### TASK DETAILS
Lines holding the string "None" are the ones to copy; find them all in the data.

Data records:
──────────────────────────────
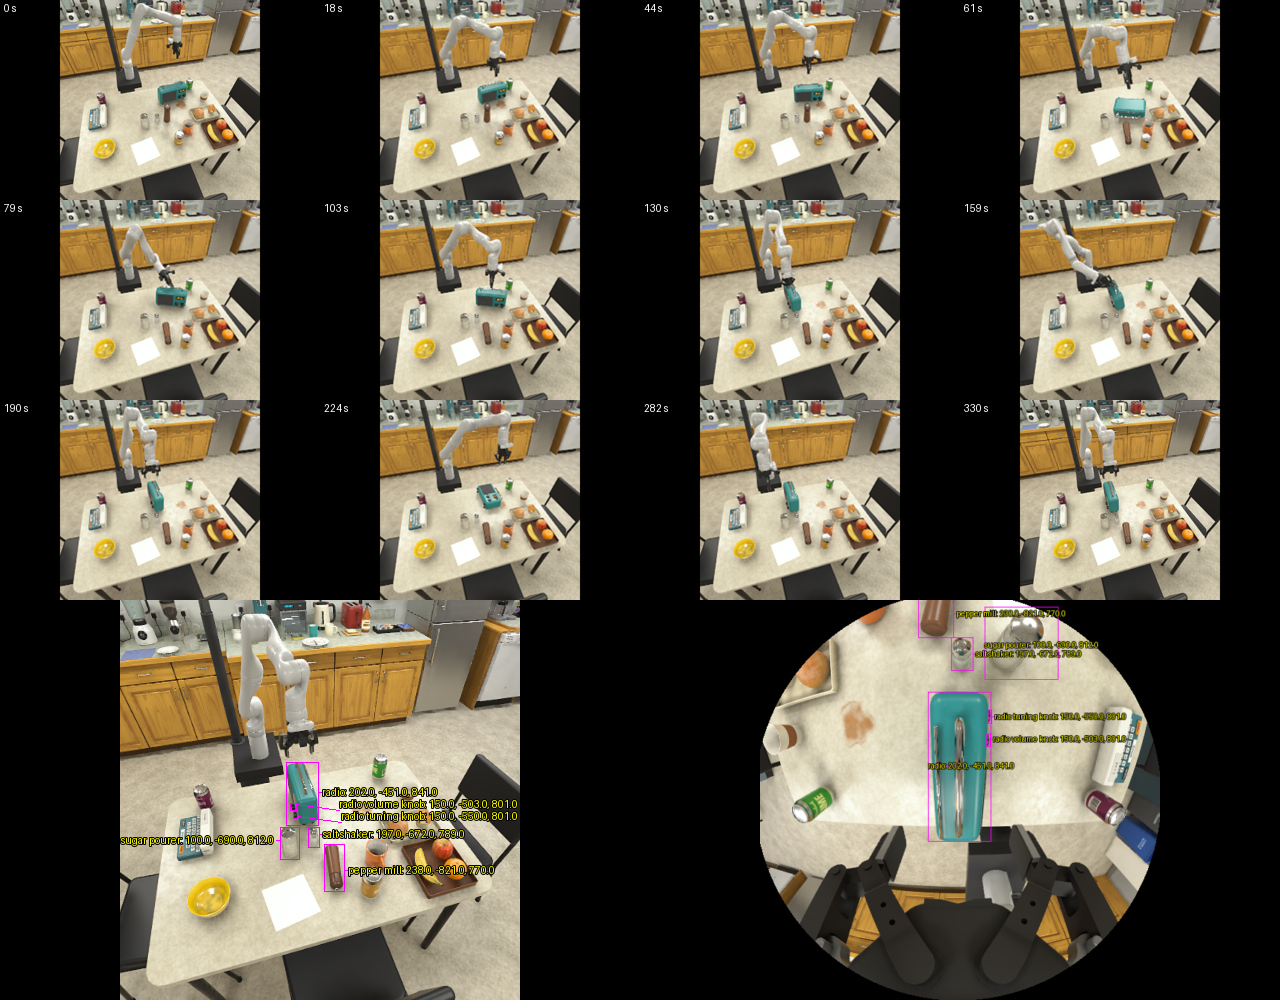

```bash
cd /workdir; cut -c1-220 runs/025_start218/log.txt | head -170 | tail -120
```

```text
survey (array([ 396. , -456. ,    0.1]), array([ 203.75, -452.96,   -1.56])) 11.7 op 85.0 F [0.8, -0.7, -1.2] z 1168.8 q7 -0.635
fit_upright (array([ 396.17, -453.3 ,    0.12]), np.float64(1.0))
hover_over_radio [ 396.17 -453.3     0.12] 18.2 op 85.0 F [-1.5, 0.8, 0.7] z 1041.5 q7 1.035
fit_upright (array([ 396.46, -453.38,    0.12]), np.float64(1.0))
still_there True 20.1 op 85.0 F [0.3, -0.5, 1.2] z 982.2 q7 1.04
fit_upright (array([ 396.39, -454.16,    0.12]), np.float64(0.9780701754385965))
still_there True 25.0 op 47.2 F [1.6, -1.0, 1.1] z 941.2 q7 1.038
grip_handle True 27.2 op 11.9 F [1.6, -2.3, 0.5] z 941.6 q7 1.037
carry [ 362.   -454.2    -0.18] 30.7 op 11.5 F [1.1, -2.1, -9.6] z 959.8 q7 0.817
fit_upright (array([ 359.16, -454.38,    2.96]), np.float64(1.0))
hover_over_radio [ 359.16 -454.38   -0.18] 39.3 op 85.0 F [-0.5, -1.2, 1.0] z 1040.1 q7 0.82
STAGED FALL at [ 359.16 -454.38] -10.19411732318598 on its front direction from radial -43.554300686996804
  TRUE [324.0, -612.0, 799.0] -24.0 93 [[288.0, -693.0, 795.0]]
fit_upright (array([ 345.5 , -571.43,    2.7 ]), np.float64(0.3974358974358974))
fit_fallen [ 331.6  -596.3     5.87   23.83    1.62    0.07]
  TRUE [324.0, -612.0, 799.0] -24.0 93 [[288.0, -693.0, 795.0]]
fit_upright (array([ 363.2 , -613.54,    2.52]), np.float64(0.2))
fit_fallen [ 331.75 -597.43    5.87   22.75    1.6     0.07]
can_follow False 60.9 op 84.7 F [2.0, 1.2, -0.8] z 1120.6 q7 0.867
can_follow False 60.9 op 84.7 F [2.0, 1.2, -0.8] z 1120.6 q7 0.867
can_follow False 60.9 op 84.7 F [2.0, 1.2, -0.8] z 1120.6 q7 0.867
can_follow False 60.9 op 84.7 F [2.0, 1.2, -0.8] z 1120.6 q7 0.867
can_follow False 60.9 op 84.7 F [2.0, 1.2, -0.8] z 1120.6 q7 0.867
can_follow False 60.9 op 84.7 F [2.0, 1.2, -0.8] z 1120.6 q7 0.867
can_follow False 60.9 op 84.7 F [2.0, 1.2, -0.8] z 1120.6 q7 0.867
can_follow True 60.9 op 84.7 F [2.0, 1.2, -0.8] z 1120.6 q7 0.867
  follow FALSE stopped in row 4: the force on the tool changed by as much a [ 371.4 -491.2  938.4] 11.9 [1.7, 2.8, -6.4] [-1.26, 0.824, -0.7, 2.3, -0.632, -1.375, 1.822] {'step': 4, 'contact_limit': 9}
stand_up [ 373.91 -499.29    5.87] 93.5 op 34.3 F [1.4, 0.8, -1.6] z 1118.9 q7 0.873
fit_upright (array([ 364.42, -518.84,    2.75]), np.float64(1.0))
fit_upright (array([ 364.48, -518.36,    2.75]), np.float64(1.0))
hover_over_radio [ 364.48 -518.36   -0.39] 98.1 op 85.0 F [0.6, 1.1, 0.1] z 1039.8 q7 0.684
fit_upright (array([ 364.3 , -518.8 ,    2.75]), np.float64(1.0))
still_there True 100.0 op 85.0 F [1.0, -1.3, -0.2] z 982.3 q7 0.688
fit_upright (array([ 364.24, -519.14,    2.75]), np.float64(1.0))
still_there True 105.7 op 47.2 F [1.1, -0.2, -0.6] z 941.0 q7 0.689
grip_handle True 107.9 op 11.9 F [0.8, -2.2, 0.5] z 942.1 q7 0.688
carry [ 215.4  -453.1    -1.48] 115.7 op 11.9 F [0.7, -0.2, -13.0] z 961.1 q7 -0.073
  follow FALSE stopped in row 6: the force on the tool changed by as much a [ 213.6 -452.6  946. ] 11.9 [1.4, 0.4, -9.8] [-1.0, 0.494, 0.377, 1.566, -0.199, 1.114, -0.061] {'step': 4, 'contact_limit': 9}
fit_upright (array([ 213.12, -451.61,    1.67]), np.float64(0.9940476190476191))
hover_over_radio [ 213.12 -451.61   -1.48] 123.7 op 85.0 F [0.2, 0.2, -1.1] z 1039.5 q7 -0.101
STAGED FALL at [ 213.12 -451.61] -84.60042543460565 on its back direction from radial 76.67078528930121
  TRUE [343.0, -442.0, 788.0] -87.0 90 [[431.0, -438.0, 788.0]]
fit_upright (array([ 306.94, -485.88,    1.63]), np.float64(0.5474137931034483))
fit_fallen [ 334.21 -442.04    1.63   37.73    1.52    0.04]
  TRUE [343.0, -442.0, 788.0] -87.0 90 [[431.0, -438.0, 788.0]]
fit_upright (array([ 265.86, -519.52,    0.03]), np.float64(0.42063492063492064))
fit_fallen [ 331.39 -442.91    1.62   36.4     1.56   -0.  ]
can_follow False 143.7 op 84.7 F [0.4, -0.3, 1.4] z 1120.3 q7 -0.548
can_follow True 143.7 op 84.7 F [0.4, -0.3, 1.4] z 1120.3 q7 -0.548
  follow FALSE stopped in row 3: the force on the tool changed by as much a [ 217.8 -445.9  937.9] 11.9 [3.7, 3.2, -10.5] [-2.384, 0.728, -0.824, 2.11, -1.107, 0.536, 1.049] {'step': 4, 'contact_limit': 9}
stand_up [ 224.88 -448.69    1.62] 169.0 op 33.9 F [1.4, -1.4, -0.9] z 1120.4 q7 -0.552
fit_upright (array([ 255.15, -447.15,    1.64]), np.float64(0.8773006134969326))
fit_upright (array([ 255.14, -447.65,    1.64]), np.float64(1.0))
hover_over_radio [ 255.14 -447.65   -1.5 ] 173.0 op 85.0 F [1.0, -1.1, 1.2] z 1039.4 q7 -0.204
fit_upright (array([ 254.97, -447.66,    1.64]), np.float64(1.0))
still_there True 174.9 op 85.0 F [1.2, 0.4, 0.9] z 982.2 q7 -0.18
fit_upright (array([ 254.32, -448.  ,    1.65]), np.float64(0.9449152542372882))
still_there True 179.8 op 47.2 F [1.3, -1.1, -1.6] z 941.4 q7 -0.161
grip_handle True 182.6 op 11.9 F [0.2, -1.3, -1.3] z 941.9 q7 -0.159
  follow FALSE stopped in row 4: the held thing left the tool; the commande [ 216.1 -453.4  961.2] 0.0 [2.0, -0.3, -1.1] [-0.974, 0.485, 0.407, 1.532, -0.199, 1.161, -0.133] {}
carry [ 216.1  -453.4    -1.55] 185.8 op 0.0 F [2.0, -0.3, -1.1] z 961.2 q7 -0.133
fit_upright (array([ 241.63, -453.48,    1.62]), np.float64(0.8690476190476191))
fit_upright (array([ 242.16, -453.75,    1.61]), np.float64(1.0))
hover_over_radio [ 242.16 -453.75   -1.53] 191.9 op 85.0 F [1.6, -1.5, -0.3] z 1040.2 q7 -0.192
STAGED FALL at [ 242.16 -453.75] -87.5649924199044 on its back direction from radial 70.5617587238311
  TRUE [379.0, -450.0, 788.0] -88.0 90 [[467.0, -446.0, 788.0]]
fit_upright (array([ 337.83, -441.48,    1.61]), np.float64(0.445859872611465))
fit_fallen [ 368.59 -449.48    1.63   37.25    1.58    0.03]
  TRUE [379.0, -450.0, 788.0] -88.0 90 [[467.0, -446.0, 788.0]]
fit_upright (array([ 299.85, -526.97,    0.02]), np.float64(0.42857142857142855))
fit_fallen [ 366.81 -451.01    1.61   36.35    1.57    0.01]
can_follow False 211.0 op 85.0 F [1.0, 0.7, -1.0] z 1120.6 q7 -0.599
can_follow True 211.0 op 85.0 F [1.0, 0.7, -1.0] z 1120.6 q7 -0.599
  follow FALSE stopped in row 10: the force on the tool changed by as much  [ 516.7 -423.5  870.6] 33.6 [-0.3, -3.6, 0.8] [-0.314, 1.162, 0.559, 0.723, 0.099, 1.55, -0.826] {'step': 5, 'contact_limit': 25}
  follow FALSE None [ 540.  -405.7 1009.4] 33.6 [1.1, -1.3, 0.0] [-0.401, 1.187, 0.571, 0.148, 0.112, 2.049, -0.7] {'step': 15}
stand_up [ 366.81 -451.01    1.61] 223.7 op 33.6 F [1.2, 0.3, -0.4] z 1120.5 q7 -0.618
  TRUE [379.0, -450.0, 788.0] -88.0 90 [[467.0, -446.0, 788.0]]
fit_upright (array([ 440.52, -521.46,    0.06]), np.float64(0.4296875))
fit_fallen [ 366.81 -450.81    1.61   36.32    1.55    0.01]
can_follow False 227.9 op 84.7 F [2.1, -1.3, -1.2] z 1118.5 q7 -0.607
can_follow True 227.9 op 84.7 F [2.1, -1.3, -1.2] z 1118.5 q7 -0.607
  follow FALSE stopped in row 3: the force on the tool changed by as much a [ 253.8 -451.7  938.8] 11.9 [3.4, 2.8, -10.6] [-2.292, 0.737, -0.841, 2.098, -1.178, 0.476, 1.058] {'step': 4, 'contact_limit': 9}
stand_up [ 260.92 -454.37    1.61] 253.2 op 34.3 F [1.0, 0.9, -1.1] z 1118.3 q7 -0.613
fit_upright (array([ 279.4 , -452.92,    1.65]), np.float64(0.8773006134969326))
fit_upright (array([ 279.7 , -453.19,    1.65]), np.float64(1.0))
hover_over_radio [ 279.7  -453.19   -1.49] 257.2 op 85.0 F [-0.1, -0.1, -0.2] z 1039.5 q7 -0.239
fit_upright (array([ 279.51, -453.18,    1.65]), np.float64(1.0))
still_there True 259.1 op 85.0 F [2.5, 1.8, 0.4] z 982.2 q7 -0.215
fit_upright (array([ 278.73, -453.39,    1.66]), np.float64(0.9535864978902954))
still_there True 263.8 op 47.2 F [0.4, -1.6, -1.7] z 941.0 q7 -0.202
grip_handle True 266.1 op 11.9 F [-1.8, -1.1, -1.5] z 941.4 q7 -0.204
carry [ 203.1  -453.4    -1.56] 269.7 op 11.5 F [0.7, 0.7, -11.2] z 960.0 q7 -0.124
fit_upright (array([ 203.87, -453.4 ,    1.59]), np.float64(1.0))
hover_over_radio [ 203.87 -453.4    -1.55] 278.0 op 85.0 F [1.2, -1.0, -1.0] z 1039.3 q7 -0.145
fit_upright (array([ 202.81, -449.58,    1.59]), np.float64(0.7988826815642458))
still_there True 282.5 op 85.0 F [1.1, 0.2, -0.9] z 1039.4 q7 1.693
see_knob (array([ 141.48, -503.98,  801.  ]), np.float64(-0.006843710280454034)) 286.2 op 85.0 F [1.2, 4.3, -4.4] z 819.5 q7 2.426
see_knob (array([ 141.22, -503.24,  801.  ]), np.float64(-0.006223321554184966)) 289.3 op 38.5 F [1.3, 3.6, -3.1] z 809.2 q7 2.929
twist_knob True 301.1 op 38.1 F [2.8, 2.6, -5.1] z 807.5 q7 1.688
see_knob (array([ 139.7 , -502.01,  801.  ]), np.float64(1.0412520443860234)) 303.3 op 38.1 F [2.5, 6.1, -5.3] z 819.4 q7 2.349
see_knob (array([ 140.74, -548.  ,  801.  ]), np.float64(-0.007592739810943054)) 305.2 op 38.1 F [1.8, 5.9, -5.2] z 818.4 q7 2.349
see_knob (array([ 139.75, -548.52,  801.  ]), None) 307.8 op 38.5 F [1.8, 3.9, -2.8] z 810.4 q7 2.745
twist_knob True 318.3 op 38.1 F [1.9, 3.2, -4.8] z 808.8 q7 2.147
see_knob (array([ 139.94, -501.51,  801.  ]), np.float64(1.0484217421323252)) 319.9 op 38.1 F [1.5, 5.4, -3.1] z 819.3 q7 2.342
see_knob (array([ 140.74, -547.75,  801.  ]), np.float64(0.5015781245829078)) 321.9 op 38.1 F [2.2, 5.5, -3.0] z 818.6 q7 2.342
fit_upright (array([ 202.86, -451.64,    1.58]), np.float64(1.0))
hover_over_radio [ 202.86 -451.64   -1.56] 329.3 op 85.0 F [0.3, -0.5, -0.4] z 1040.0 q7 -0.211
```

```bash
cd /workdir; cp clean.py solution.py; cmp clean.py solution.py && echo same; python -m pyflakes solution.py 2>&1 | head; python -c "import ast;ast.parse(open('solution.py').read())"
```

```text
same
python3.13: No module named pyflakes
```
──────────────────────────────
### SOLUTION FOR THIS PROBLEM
  follow FALSE None [ 540.  -405.7 1009.4] 33.6 [1.1, -1.3, 0.0] [-0.401, 1.187, 0.571, 0.148, 0.112, 2.049, -0.7] {'step': 15}
see_knob (array([ 139.75, -548.52,  801.  ]), None) 307.8 op 38.5 F [1.8, 3.9, -2.8] z 810.4 q7 2.745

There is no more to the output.